TORONTO, ONTARIO–(Marketwired – July 14, 2016) –
NOT FOR DISTRIBUTION TO UNITED STATES NEWSWIRE SERVICES OR FOR DISSEMINATION IN THE UNITED STATES
Copper One Inc. (TSX VENTURE:CUO) (“Copper One” or the “Company) is pleased to announce a brokered private placement offering of units (the “Units”) at a price of $0.13 per Unit for aggregate gross proceeds of up to $2.6 million (the “Offering”). Each Unit will consist of one common share of the Company and one common share purchase warrant (a “Warrant”). Each whole Warrant will entitle the holder thereof to acquire one common share of the Company at a price of $0.20 for a period of 24 months following the closing date of the Offering.
The Offering
The Company has engaged Delano Capital Corp. (the “Agent”) as lead agent for the Offering on a “best efforts” basis and the Offering is expected to close on or about July 29, 2016 (the “Closing Date”).

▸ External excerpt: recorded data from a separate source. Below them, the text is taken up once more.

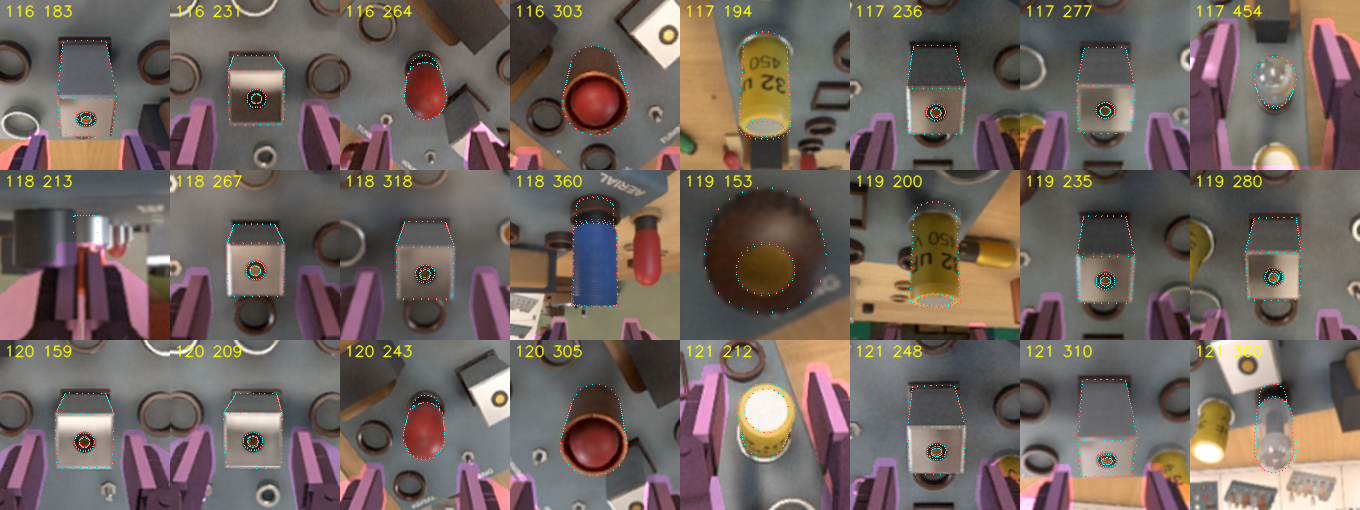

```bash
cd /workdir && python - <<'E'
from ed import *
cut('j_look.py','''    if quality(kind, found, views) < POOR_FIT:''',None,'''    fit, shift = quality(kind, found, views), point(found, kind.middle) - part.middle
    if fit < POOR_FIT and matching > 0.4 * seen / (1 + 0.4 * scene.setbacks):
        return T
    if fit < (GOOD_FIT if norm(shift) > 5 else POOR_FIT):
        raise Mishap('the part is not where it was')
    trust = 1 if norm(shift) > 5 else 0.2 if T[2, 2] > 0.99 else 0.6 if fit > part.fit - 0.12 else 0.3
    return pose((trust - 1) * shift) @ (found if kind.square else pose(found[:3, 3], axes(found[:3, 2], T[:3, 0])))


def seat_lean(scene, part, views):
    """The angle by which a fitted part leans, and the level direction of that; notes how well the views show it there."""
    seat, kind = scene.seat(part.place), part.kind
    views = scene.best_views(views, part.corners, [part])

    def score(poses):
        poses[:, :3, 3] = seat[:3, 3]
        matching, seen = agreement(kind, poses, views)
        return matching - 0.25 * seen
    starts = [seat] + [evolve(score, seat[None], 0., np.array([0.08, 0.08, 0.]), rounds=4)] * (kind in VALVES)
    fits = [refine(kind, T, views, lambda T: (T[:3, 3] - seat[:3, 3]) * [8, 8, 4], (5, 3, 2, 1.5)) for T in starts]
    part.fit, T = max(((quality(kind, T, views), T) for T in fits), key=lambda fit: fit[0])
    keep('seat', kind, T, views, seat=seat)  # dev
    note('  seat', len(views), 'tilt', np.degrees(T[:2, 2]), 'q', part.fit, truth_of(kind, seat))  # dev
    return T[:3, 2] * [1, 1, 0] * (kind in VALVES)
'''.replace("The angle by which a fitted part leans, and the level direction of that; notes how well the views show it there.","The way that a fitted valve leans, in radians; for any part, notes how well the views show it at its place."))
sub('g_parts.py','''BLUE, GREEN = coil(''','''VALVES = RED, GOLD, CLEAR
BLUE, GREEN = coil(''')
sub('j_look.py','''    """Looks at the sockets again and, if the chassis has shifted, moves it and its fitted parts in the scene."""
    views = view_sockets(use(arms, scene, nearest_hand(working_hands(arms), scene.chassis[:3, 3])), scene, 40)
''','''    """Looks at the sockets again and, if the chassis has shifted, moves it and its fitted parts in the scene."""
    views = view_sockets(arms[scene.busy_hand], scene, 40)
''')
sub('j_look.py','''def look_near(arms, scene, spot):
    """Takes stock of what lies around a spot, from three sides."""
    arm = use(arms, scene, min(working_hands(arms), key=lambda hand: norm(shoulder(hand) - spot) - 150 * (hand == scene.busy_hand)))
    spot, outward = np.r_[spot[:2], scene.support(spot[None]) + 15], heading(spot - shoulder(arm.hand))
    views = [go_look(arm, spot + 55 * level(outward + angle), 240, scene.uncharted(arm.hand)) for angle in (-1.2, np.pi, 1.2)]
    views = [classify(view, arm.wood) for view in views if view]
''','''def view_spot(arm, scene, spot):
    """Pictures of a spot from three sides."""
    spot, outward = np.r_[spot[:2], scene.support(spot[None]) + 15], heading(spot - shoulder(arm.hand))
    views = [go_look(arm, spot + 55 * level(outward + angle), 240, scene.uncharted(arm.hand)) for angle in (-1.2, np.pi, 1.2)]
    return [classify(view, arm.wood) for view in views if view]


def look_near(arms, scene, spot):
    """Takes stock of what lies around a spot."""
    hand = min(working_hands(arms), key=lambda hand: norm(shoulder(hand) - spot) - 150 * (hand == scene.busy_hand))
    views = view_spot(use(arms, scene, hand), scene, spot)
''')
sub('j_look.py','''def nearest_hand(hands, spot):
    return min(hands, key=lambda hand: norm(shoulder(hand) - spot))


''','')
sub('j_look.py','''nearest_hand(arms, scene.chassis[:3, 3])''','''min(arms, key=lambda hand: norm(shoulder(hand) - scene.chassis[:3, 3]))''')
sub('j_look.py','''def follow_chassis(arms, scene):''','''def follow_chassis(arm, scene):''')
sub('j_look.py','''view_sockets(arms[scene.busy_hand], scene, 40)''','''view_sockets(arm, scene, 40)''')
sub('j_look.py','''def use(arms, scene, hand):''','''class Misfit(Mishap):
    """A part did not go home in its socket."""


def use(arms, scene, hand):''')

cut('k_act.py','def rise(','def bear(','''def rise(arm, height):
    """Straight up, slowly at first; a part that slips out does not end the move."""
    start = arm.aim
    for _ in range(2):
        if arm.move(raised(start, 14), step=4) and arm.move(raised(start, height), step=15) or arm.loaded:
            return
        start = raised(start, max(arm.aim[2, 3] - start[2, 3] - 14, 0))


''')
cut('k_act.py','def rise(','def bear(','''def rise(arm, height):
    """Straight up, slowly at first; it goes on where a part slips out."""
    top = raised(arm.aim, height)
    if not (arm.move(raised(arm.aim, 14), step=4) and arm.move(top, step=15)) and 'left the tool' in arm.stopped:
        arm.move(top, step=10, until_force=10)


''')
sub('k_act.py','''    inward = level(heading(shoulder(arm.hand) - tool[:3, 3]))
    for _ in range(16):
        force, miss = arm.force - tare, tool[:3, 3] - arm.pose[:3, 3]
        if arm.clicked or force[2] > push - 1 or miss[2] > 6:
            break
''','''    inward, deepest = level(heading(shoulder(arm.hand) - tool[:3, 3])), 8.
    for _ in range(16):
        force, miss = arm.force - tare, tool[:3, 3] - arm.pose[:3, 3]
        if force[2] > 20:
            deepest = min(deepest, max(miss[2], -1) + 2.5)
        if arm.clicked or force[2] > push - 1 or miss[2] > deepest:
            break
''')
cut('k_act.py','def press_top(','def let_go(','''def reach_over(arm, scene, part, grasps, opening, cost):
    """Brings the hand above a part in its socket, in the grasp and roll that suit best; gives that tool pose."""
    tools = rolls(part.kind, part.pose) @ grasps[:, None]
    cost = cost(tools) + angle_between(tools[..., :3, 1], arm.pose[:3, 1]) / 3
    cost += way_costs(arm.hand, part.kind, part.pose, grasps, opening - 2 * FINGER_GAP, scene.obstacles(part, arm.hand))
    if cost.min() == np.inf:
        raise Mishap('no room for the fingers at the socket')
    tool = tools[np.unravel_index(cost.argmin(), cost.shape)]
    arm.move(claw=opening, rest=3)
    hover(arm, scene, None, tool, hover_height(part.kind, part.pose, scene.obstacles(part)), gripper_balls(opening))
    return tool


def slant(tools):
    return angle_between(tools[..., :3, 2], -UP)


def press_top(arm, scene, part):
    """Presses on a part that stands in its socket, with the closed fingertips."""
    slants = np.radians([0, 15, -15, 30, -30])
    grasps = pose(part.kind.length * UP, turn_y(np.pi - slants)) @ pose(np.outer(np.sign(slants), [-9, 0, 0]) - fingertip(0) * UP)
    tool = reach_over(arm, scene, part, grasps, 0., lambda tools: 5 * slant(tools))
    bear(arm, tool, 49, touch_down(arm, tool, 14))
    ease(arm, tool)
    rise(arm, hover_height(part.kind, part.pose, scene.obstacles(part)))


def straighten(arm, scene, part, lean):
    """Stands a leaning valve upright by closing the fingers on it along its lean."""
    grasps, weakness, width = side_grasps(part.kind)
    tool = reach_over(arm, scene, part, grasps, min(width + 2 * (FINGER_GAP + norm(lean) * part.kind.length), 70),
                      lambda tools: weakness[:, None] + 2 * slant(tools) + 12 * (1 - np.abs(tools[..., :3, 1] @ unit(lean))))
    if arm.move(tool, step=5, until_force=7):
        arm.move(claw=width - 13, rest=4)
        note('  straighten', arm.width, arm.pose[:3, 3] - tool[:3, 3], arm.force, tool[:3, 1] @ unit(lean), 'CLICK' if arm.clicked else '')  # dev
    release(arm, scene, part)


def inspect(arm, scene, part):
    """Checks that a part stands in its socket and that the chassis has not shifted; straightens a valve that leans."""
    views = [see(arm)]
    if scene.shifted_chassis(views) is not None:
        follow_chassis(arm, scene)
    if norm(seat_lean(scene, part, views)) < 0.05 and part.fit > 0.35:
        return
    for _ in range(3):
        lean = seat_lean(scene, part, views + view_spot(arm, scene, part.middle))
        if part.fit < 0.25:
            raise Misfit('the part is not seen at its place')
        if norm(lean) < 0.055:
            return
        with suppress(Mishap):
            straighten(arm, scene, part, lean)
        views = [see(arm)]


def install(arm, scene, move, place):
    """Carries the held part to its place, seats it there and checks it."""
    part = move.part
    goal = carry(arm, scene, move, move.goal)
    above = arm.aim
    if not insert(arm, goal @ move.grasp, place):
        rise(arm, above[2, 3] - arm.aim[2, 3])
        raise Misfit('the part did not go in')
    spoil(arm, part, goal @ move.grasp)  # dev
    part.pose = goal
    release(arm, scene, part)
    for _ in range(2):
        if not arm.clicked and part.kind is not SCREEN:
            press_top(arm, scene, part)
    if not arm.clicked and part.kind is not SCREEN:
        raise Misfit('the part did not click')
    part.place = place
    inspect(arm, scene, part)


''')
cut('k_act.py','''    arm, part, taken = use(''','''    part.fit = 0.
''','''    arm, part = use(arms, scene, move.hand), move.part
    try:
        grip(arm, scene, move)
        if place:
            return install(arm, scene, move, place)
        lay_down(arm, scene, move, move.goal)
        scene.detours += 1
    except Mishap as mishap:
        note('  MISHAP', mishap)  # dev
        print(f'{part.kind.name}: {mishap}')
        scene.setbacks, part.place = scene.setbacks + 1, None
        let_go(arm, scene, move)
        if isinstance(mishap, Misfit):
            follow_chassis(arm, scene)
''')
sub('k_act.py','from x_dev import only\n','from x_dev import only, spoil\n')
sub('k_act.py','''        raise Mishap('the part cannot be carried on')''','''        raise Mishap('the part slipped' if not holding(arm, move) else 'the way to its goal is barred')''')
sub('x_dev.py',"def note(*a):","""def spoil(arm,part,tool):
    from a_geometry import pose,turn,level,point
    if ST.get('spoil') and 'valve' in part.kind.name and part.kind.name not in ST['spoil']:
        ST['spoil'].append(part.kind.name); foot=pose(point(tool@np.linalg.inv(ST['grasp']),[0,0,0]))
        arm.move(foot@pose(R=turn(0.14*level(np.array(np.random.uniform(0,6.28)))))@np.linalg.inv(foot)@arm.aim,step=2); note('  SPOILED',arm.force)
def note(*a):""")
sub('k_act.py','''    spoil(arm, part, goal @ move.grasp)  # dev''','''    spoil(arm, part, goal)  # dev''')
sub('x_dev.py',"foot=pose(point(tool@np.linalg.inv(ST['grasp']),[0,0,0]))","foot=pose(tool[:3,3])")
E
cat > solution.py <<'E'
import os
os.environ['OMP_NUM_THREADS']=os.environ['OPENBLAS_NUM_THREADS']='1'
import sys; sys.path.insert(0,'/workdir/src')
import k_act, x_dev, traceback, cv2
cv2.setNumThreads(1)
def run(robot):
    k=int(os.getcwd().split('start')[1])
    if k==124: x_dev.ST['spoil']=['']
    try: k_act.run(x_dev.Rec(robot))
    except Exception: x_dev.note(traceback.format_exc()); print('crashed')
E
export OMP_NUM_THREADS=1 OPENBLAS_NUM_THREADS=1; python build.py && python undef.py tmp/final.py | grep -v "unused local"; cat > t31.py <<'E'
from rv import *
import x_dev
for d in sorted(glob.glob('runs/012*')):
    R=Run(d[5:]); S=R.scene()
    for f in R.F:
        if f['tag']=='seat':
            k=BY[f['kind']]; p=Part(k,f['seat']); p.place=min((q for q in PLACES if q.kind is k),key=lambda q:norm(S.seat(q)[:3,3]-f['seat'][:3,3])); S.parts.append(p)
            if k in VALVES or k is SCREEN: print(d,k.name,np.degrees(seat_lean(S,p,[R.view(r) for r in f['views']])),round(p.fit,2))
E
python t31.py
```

Prior to the Closing Date, the Agent will have the option to increase the proceeds raised under the Offering by up to an additional $390,000 to raise the aggregate gross proceeds up to $2,990,000.
The Company has agreed to pay the Agent a cash fee equal to 7% of the gross proceeds from certain subscribers to the Offering. As additional compensation, the Agent will be issued compensation options (the “Broker Options”) equal to 7% of the total number of Units issued by the Company to certain subscribers pursuant to the Offering. Each Broker Option will be exercisable at a price of $0.13 per Broker Option into one common share of the Company and one Warrant (a “Broker Warrant”) for a period of 24 months following the closing date of the Offering. Each whole Broker Warrant shall entitle the holder to acquire one additional common share of the Company at a price of $0.20 for a period of 24 months following the closing date of the Offering.
The Company will use the net proceeds from the Offering to fund further exploration and development activities at the Company’s Rivière Doré project in Quebec and for general corporate purposes.
The Offering is subject to certain conditions including, but not limited to, the receipt of all necessary approvals, including the approval of the TSX Venture Exchange and applicable securities regulatory authorities. All securities issued pursuant to the Offering will be subject to a four month and one day hold period.
Corporate Update
The Company is also pleased to announce the appointment of Paul Pint to its board of directors. Mr. Pint is the President of Sulliden Mining Capital Inc. and has over 20 years of capital markets experience. Mr. Pint began his capital markets career on the institutional equity team at a large Canadian financial institution. Over his career, he has held a number of senior positions at various financial institutions and boutique investment banks in Canada. Mr. Pint is a Chartered Professional Accountant and holds a Bachelor of Commerce degree from the University of Toronto.
About Copper One
Copper One is focused on developing the Rivière Doré property located near Val d’Or, Quebec covering the base of the Bouchette anorthositic complex which spans over 80 km.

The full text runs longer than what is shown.